The labor unions at the Millinocket and East Millinocket mills have had enough. During the weekend, 11 locals representing various trades wrote a letter to GNP CEO Lambert Bedard asking that future communications from company headquarters contain something previously missing: the truth.

They make many good points. Union members have been asked repeatedly during Inexcon’s ownership to make wage-and-benefit concessions and to accept the sell-off of valuable assets – forest lands and the hydro-electric system – as vital parts of putting the company on sound financial footing. Union leaders have been asked to help quell the many rumors that are inevitable when an employer seeks concessions and sells assets.

In return for their cooperation, workers and labor officials got blindsided. The GNP board of directors voted to file for Chapter 11 bankruptcy protection on Dec. 23, yet union officials were not told of this decision until the papers were filed in court two weeks later. Further, the company told the news media a few days after the Dec. 23 board meeting that it had no plans to file for bankruptcy.

This, wrote the union officials, “was the last straw… We are sick of being bombarded with calls from members and others in the community, as well as other locals, giving what little information was passed on to us only to find it is incorrect. We are not going to be the ones who look like we are lying and covering for the company.”

In a perfect world, no one would be lying. In this world, judges, along with federal and state financial regulators, have considerable powers to expose lies. Given the stakes here – 1,100 direct jobs, 7,000 associated jobs, the future of an entire region – a new owner for the GNP mills must be found. Gov. Baldacci and the state’s congressional delegation are working closely with workers and creditors to develop an incentive package to attract one. Such an incentive package cannot be developed unless there is a clear picture of GNP’s actual condition.

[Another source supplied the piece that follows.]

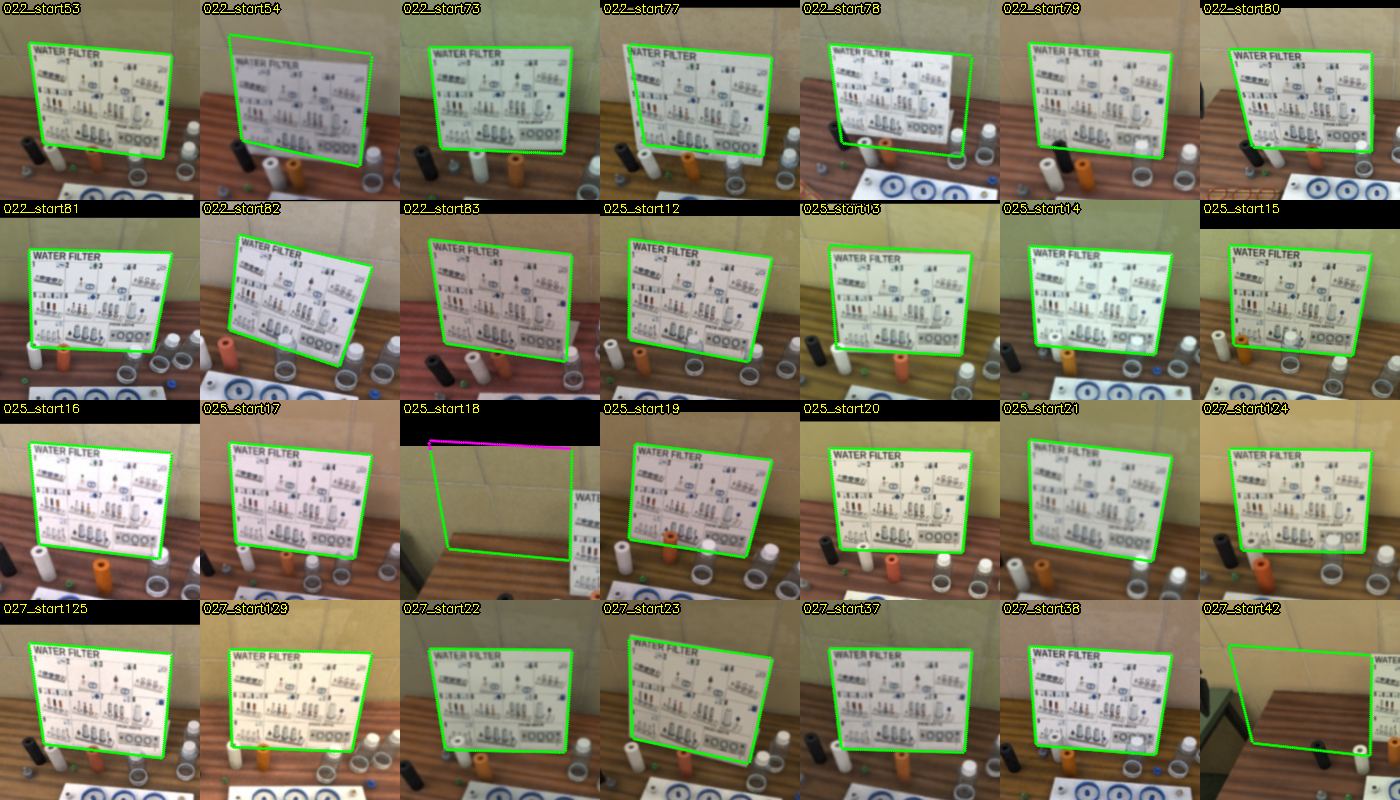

A new owner will be found; the stakes preclude failure. That new owner will be the beneficiary of considerable federal and state assistance, the good will of an entire region and the hard work of 1,100 grateful men and women. That new owner would do well to heed this advice offered by the unions in their letter to the current owner: “We all want GNP to succeed, but you have to treat us more like a partner than another number. Be truthful with us and maybe we can all survive the hard times before us.”